There are a number of areas that Performance Monitor can help diagnose, these include:
Processor: % Processor Time
This counter monitors CPU usage. If your using a multiple processor system you can either set up individual counters for each processor, or you can use System: % Total Processor Time. If you are using multiple counters they should ideally be showing similar values. If the counter is in the range 80% – 100%, there may be a problem. Spikes upto 100% are expected and are nothing to worry about, if the counter is constantly above 80% then you will need to take action to discover the cause.
You need to determine if SQL Server is the cause of this high usage, and if it is SQL Server which spid is causing the trouble. Using SQLServer-Users: CPUtime will give you some idea. Once you know which process is causing the trouble you can examine the query design, index usage and database design. The query may well be getting high cache-hit ratios but still require excessive I/O, which eats CPU cycles, look at the table design and index usage. Take a look at using Processor: % Privileged Time below.
If this doesn’t help then try adding faster or more processors to your server. If your system has enough memory to run SQL Server, adding processor power is the best way of increasing overall performance.
Odd as it may seem very low CPU usage is also worth watching for. Although this may seem a little odd low usage can be more of a problem than high usage. Low usage can result from locking contention or your application stalling. The bottleneck in this case is probably your application and not the processor!
Processor: % Privileged Time
Excessive I/O can be diagnosed by using Processor: % Privileged Time.

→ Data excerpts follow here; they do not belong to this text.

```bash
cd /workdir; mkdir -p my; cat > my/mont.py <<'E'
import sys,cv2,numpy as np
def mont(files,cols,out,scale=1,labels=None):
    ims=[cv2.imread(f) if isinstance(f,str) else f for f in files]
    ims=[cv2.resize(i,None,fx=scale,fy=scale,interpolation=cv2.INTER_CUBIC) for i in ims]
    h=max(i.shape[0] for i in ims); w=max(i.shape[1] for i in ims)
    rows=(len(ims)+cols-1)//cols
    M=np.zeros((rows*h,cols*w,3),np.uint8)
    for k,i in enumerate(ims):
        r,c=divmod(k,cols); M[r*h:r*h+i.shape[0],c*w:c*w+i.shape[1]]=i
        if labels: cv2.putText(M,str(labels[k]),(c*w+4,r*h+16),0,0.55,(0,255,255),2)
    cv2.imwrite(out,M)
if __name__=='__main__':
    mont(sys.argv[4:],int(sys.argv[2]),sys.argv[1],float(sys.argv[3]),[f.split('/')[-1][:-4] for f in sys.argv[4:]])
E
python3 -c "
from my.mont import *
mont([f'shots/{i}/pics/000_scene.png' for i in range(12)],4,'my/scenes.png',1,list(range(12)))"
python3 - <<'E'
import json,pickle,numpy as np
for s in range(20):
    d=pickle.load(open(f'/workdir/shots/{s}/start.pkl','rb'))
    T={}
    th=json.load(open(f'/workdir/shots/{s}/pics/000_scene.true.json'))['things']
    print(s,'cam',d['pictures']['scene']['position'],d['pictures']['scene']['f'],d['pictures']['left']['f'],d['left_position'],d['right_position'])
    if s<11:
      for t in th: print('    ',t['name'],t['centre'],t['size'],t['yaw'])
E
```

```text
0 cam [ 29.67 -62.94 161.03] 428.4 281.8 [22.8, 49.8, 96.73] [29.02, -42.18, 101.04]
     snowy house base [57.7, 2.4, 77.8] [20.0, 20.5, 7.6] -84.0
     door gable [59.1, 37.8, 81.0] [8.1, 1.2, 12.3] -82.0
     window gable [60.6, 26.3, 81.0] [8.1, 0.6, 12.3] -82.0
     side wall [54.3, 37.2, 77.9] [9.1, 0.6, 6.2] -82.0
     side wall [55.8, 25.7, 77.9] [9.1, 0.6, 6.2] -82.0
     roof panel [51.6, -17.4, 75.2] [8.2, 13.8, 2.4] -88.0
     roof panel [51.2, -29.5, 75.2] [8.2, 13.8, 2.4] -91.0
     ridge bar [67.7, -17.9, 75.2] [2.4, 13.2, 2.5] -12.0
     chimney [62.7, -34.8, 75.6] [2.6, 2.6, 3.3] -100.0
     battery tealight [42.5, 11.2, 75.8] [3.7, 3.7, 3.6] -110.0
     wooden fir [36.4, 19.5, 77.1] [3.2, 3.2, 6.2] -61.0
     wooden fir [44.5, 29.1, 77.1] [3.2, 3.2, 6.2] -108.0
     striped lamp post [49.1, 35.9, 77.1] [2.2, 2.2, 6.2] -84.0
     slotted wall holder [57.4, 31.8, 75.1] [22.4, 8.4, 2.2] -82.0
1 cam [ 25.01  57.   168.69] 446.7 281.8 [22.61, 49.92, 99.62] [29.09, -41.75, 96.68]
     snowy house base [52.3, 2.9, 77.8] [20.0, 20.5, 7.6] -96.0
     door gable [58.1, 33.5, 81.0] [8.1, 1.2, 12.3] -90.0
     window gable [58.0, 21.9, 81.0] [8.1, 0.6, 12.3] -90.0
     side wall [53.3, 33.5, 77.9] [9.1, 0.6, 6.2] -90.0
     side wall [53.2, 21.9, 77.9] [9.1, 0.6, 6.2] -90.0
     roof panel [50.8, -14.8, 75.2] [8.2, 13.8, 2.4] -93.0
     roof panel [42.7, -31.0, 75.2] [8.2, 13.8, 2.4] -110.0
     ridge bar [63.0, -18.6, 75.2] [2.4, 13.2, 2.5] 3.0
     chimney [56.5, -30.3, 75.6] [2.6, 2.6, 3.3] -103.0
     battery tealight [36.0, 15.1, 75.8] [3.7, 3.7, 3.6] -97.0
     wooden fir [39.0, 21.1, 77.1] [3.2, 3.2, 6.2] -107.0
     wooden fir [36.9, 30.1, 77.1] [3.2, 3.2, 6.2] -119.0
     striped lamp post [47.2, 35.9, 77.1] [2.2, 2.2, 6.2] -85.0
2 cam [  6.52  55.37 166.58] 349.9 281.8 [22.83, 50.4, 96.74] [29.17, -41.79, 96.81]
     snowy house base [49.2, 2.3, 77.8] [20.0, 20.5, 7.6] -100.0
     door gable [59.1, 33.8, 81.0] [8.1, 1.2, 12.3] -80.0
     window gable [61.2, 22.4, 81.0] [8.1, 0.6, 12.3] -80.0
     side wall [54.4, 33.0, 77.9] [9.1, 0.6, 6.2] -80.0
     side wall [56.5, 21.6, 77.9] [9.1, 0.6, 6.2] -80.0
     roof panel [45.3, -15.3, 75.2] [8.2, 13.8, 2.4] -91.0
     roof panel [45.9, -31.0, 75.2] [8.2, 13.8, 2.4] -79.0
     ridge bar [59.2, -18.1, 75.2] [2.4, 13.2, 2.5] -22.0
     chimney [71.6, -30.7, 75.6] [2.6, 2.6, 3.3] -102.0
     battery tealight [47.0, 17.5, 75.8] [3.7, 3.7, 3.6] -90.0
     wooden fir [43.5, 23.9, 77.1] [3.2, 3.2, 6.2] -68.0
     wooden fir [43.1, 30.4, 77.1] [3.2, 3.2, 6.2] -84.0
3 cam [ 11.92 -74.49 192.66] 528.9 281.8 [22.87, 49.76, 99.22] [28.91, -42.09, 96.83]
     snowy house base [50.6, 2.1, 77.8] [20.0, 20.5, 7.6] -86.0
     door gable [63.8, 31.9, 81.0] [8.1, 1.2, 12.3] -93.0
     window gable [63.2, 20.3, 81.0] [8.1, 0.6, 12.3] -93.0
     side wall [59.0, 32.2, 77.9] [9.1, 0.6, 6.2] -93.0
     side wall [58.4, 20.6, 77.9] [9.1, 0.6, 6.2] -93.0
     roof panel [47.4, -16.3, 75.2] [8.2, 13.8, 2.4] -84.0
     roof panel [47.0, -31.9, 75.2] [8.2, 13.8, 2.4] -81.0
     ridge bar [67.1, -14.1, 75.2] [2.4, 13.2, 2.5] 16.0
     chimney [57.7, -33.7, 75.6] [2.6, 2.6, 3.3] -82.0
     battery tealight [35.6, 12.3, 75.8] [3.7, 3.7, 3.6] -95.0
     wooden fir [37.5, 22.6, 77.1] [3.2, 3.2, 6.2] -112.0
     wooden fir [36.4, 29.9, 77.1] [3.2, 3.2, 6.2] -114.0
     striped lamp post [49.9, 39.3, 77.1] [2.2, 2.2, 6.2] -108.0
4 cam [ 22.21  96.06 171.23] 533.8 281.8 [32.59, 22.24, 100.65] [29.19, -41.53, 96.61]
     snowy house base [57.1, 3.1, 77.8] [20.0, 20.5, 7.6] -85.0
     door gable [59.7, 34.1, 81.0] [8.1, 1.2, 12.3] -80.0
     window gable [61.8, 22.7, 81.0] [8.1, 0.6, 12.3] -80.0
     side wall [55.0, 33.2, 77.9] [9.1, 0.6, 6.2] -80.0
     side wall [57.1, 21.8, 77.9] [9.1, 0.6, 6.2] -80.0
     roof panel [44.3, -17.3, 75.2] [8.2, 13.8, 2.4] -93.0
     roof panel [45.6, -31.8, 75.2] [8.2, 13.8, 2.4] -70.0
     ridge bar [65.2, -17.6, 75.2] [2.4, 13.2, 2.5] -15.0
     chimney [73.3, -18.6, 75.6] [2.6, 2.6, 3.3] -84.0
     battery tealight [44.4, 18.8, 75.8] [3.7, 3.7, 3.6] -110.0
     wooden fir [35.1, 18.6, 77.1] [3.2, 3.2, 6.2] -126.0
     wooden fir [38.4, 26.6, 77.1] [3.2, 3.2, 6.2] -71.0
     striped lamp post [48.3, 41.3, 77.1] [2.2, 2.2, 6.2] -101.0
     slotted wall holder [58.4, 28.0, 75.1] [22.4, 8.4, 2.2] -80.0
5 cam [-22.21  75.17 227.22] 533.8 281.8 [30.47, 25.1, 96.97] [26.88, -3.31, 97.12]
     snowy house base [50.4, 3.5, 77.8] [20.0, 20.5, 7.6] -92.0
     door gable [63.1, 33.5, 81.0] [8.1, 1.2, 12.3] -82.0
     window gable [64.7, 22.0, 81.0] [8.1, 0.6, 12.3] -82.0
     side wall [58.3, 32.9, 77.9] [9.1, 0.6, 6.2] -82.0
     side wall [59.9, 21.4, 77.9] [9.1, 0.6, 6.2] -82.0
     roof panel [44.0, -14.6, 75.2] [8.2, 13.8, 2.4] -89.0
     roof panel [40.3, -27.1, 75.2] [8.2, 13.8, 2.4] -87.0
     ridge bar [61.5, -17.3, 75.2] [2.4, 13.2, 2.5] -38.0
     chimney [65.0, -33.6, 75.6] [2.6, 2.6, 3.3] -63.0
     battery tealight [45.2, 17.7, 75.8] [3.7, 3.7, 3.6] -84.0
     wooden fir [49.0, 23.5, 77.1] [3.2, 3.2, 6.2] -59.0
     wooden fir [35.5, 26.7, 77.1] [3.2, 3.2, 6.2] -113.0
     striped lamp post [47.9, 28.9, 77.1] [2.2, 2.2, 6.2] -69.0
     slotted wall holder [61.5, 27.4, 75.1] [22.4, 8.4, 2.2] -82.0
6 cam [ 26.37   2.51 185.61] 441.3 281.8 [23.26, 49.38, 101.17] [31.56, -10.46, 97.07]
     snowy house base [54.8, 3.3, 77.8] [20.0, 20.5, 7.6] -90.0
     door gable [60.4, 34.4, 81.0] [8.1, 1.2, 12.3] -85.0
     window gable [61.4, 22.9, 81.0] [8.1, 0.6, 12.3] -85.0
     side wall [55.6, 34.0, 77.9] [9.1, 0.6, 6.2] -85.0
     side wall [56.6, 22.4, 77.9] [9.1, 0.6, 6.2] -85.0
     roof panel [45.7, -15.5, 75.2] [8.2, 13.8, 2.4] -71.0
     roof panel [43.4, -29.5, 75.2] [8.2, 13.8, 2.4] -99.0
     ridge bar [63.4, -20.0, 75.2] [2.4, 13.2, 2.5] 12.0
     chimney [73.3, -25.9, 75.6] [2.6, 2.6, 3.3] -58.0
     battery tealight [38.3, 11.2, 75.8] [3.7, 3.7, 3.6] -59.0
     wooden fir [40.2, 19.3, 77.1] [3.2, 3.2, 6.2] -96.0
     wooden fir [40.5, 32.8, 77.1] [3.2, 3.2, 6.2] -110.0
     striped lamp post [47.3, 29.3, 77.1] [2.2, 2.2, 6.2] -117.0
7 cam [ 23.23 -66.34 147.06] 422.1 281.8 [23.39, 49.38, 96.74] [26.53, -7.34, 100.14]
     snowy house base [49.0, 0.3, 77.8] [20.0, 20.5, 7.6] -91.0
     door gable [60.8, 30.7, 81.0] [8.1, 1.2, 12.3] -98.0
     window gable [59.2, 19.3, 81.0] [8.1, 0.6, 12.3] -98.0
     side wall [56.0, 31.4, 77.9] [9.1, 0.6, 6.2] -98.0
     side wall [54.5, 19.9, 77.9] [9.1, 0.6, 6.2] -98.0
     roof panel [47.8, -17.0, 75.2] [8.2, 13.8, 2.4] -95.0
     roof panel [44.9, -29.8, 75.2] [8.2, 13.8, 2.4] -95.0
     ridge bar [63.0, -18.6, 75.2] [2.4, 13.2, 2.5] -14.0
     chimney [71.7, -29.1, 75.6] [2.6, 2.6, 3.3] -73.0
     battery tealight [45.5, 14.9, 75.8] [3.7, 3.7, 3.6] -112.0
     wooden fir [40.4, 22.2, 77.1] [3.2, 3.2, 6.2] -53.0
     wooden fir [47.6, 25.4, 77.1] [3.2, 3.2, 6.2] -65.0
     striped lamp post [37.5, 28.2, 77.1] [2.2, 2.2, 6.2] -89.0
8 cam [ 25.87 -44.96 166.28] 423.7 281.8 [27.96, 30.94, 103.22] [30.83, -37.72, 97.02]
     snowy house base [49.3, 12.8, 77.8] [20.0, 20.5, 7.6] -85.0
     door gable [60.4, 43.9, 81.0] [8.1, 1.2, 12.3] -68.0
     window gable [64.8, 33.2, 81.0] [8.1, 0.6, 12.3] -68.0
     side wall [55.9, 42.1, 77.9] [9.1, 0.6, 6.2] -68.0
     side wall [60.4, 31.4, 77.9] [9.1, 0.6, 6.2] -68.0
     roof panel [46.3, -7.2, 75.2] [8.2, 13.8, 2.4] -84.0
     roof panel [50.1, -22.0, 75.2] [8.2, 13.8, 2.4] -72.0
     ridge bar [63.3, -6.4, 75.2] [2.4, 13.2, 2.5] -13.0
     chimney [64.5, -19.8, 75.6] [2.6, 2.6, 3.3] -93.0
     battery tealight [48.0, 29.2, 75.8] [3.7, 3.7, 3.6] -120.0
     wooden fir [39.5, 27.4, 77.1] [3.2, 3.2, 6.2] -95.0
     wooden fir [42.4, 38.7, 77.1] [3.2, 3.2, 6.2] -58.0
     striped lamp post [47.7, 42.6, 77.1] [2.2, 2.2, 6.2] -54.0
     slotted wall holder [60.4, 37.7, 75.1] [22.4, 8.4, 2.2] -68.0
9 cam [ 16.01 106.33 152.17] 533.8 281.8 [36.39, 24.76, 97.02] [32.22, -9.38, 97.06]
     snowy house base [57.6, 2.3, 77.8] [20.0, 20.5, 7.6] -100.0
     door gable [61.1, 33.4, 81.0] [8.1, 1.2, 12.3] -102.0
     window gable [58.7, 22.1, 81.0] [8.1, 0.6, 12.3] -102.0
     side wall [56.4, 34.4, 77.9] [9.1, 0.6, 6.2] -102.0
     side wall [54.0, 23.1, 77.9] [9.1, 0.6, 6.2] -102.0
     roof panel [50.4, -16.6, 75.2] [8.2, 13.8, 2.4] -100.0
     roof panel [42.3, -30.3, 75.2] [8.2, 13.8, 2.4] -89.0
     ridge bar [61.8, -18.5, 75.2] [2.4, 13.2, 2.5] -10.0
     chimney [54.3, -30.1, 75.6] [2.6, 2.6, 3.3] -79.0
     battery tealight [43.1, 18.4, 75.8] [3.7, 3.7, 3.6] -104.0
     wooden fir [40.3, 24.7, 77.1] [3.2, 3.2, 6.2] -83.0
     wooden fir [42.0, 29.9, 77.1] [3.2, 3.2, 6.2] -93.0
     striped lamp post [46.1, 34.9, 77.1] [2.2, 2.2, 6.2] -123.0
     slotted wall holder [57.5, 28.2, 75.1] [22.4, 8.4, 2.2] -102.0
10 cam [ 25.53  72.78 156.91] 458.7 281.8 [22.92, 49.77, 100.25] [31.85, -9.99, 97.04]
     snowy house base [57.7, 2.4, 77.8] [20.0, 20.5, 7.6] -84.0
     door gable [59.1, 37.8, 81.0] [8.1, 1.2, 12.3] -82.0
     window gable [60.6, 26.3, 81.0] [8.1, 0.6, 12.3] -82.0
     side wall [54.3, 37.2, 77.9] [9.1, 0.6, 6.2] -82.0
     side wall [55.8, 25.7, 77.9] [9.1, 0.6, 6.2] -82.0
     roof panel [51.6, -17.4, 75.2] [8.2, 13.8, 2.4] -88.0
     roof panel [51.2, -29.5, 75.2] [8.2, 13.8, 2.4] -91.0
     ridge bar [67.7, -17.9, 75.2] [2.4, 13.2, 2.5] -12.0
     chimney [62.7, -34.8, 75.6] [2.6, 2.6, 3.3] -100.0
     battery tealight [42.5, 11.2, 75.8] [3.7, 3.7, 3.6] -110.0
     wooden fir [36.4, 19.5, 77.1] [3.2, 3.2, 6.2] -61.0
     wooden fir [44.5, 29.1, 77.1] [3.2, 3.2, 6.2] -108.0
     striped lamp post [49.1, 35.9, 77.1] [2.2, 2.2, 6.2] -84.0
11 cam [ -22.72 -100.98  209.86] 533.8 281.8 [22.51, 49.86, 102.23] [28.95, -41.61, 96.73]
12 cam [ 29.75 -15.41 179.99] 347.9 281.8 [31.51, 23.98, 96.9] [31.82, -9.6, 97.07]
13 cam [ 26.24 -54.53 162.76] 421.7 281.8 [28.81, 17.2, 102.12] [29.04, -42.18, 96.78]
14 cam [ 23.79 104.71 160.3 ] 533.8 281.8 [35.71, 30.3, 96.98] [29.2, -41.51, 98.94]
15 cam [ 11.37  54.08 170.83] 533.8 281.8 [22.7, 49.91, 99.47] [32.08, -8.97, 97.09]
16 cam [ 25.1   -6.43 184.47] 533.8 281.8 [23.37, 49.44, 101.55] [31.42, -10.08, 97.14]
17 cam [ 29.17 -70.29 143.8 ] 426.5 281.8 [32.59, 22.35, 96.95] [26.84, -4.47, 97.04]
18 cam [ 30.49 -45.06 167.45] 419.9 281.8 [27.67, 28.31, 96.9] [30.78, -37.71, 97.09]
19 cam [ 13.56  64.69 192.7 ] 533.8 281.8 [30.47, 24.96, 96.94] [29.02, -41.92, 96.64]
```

If the counter is constantly above 20% and Processor: % Processor Time is below 80% then you may well have a system where SQL Server is producing far too many I/O requests. As above try looking at the database design, but also take a look at your hardware, especially your I/O controller card and NIC. It may also be worth, if your system is not a dedicated SQL Server machine, to schedule I/O / CPU intensive tasks to run during off-peak hours. A more radical approach (and something which shouldnt be attempted unless you understand all the implications) is to move Tempdb into RAM.
System: Processor Queue
Displays the queue for all processors in a system. If this value is above 2 the CPU is a bottleneck. To cure add more processor power or try and reduce CPU intensive tasks as above, also take a look at System: Context Switches/sec below.
System: Context Switches/sec
It is important to remember that context switching is a normal part of any NT system. It occurs when NT or SQL Server has to switch from executing one thread to another, this causes CPU overhead. If System: Processor Queue indicates that there is a bottleneck at the CPU try changing the number of threads being used by SQL Server and monitor the System: Context Switches/sec and System: Processor Queue values.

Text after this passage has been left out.